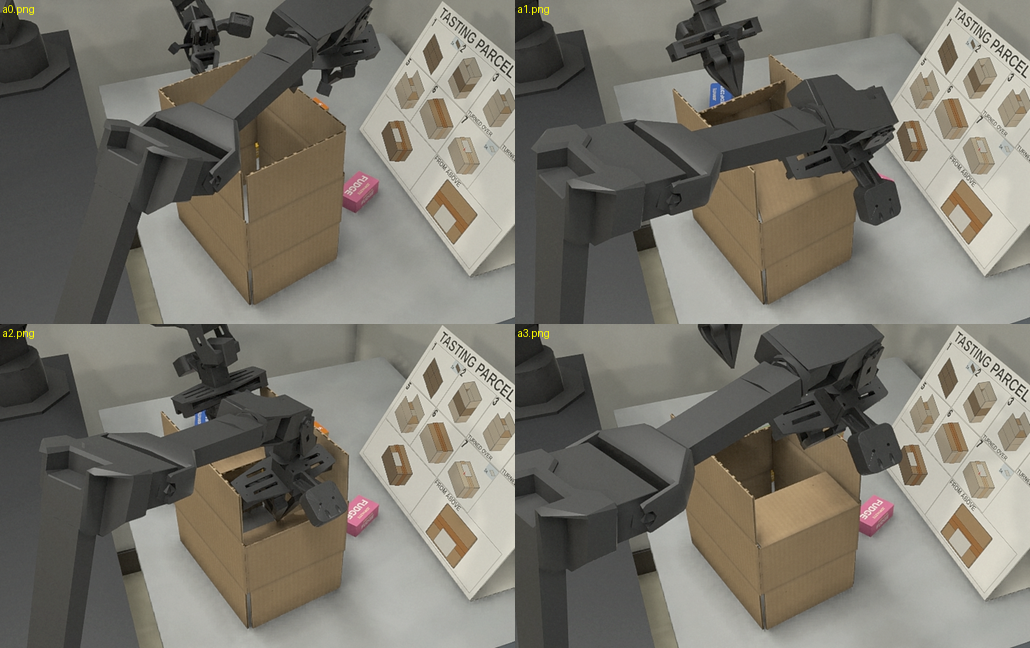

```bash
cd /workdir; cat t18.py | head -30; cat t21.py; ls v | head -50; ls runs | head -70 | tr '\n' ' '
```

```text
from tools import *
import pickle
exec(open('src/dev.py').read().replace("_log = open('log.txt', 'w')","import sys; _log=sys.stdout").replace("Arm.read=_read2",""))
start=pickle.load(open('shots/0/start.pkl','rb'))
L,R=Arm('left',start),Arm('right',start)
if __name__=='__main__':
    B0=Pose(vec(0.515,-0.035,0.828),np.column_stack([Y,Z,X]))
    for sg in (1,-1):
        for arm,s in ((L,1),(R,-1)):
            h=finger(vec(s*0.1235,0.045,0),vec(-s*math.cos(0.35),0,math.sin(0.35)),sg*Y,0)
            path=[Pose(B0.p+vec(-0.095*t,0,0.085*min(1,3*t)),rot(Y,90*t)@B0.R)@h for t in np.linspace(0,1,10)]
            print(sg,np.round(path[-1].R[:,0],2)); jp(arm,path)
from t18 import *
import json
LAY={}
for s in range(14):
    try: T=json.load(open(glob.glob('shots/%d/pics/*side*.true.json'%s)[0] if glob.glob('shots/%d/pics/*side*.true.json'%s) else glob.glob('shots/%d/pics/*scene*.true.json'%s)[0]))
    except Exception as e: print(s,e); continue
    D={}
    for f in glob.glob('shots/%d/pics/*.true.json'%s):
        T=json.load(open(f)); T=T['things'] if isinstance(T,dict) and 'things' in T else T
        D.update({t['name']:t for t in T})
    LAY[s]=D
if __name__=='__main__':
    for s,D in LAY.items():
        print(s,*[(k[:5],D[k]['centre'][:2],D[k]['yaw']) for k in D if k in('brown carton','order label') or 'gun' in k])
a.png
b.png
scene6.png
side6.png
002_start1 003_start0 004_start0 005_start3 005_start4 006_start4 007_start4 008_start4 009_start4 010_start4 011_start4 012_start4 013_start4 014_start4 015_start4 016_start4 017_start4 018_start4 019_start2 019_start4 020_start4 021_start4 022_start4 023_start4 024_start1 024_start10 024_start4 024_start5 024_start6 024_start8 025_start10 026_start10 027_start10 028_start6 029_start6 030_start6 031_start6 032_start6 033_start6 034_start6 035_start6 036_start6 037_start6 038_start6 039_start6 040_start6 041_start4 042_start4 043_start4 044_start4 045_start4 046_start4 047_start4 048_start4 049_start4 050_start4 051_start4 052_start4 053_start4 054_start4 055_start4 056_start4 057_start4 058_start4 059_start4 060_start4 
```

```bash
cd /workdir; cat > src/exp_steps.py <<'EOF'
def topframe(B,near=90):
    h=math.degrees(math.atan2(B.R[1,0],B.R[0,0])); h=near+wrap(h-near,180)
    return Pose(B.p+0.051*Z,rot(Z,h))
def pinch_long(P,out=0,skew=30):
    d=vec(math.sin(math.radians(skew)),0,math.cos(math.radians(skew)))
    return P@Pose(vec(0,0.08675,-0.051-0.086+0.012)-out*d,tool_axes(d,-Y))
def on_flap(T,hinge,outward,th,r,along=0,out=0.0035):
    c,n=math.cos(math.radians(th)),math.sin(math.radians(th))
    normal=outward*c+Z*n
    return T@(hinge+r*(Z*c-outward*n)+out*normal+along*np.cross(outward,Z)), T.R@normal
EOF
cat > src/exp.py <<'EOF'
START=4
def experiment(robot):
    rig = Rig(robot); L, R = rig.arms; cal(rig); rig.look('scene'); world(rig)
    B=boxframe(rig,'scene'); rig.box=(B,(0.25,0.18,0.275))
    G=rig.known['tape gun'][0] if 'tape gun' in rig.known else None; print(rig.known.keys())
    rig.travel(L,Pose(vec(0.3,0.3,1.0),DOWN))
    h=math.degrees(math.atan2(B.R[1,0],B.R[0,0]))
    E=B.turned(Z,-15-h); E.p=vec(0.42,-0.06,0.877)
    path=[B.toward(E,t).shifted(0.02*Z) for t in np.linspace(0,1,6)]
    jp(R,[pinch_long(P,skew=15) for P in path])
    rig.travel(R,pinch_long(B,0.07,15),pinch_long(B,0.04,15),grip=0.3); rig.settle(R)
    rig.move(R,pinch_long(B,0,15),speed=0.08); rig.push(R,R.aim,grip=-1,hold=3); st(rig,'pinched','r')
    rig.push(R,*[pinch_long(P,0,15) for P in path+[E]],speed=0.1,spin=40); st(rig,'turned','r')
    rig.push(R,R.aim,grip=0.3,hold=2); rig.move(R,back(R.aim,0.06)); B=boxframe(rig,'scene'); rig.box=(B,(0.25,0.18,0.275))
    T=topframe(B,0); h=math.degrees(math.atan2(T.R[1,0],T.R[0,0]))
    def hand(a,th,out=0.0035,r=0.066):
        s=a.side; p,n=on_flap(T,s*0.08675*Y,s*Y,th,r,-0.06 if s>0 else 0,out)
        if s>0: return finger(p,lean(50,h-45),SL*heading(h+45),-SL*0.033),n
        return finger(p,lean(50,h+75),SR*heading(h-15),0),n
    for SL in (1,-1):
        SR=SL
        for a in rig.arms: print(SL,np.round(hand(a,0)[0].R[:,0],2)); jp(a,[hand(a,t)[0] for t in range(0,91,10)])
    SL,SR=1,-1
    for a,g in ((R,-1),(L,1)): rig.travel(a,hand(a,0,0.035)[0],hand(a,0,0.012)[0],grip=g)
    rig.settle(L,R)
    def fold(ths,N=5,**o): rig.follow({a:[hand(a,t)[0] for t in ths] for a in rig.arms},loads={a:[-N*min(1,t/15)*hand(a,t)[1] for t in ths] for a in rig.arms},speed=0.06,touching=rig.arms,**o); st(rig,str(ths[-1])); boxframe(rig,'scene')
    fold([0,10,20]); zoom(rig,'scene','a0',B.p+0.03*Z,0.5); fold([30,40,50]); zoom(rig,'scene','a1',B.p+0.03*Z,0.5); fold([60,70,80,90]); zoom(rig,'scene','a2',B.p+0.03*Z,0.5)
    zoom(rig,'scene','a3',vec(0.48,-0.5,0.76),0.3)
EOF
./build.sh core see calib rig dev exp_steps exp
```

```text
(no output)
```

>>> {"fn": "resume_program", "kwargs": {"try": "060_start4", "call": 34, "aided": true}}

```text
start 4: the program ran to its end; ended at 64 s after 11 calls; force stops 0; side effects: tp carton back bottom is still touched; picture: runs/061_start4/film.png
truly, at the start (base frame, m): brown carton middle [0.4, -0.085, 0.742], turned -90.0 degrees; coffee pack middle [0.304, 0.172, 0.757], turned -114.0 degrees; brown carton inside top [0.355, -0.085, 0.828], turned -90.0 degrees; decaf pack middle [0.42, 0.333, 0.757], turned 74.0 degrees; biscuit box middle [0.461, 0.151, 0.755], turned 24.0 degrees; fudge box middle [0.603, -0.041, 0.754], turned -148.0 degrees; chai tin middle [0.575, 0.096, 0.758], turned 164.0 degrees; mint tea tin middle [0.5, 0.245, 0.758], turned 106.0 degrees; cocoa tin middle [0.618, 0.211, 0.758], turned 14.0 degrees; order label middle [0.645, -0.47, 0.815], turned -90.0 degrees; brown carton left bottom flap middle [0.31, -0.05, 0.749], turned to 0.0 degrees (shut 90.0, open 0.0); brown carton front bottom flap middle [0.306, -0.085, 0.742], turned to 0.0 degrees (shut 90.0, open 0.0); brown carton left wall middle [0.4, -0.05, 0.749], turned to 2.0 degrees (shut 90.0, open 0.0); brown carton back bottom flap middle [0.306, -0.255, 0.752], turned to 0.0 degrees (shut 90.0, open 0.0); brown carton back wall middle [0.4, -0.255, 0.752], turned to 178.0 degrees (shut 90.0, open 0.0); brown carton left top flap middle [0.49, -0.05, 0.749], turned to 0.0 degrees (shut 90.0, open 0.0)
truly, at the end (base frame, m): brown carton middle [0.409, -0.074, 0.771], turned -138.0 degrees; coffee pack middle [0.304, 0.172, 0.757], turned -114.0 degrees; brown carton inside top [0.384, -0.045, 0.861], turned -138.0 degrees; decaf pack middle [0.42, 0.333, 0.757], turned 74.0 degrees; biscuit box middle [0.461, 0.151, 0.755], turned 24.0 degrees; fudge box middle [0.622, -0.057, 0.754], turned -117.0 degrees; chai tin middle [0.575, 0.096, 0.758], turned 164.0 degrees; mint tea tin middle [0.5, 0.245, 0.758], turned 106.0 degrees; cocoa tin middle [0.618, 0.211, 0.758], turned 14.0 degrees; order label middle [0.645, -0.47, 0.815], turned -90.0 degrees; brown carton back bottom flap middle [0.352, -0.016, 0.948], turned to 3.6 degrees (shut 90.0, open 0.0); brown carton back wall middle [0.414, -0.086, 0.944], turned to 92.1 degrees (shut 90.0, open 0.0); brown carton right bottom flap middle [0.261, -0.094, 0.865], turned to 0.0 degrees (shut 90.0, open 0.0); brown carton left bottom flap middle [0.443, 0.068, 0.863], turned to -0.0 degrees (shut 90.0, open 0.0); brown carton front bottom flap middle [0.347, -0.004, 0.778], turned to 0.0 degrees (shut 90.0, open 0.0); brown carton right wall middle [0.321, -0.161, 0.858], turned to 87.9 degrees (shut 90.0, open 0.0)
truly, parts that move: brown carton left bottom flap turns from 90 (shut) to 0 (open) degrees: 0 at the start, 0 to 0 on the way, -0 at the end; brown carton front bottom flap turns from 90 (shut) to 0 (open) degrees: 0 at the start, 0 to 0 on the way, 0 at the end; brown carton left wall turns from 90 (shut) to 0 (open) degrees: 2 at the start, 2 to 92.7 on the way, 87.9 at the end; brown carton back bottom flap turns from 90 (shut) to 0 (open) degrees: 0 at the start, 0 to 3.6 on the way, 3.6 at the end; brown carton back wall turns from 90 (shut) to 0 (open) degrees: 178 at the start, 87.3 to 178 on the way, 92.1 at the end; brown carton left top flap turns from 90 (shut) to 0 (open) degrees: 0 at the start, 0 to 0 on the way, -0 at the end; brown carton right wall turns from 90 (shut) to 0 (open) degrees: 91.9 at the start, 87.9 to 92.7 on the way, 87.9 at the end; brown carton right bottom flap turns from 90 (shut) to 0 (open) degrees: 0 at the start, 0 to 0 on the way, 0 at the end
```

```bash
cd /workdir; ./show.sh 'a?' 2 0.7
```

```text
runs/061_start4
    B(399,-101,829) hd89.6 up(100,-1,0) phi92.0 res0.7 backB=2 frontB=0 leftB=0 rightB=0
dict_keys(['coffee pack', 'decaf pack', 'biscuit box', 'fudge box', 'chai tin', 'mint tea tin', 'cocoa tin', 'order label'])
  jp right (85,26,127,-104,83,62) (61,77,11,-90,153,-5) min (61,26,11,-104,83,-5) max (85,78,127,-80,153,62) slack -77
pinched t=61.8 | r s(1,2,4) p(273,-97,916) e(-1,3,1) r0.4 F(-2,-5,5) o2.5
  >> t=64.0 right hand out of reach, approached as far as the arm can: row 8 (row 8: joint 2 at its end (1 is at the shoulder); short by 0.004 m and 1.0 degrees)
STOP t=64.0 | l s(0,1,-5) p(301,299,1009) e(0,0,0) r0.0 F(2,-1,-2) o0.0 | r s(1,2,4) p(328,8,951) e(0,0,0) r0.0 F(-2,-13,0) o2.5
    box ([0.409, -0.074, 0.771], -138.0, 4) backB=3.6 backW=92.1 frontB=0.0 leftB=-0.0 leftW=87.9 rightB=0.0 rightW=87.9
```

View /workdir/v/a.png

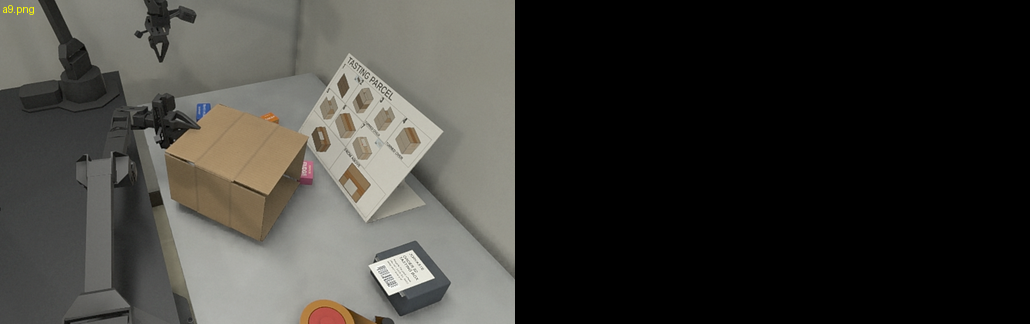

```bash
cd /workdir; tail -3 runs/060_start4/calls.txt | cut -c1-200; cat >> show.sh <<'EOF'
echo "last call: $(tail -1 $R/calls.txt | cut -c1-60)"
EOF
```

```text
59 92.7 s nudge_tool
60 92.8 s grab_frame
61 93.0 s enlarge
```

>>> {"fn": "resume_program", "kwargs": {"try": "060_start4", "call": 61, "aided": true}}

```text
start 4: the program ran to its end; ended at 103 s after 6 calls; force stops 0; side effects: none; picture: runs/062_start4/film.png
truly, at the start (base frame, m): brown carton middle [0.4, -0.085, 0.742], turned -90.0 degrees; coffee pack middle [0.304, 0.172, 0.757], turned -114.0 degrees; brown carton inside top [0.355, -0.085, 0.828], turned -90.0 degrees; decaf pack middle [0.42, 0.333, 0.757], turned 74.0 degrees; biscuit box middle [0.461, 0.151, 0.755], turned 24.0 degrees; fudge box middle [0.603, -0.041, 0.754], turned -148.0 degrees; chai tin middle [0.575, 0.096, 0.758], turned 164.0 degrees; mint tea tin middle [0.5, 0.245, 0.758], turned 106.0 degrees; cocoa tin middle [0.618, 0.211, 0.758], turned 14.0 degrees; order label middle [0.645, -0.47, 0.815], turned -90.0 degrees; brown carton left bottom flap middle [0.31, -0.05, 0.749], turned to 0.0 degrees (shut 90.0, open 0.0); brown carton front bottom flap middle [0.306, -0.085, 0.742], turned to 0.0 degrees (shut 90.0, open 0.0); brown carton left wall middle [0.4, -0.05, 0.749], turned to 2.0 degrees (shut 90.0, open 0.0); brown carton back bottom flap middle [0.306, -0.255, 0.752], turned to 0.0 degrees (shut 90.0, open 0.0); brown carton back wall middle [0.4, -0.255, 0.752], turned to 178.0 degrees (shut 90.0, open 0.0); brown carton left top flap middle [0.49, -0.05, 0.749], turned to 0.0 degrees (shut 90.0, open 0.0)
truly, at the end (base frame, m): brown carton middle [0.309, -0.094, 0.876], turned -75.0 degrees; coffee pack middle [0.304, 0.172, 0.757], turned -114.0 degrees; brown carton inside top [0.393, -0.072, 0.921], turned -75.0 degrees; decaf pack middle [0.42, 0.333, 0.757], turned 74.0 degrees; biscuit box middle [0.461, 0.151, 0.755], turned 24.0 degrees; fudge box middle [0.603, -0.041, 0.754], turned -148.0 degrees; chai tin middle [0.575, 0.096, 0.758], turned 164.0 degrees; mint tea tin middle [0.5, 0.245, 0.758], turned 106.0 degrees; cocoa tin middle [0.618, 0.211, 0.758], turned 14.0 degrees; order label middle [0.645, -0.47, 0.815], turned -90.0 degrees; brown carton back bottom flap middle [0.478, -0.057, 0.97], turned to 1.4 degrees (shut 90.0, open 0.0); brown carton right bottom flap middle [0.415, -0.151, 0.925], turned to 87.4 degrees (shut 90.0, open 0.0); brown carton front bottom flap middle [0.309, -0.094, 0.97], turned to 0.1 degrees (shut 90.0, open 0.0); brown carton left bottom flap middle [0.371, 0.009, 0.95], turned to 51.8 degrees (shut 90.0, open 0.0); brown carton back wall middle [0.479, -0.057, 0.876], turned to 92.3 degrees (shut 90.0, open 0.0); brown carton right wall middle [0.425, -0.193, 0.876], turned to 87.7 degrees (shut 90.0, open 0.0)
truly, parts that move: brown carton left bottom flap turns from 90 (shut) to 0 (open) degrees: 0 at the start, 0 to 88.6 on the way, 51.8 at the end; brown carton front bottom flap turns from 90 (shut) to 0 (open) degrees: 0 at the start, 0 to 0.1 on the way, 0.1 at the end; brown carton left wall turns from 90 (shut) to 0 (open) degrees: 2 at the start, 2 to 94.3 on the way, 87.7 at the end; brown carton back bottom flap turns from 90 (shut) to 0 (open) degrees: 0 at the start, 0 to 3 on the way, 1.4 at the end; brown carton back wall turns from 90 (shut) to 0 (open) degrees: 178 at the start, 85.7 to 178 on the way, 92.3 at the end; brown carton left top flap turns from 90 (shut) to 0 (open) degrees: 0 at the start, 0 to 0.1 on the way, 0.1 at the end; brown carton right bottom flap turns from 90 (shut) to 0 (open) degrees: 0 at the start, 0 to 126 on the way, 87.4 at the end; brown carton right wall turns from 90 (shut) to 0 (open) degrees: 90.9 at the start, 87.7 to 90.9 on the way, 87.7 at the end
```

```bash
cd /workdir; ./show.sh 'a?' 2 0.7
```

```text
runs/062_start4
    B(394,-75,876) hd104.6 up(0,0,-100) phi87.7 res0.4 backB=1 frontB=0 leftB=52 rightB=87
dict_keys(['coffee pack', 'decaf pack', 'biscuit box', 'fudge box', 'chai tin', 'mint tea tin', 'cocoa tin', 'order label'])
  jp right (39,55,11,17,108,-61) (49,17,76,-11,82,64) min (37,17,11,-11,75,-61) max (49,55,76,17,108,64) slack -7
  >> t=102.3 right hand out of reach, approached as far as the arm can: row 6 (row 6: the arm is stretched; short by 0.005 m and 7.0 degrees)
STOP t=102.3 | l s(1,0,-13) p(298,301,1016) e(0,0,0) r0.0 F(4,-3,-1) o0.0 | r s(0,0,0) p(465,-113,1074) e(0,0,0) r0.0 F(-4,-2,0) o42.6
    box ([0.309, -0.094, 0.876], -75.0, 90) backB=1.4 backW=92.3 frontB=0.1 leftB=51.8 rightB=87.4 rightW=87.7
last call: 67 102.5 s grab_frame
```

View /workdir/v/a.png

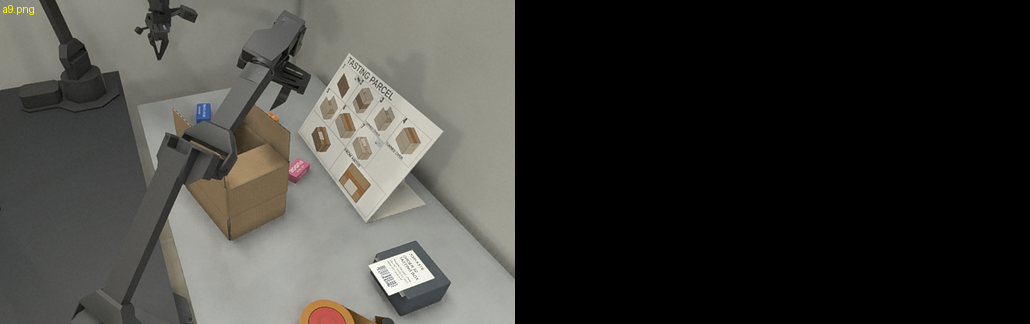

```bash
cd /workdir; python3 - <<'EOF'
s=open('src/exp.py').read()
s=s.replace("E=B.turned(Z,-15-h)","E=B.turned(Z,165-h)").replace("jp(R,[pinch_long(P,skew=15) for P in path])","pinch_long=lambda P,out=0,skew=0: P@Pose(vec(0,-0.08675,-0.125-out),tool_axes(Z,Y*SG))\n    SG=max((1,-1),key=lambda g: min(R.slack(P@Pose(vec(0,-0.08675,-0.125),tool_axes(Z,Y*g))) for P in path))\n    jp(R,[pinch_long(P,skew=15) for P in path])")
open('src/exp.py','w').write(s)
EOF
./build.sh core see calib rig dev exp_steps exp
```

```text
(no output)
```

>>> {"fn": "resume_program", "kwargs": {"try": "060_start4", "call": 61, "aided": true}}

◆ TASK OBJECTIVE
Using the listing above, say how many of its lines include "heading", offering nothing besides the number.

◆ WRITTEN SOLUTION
2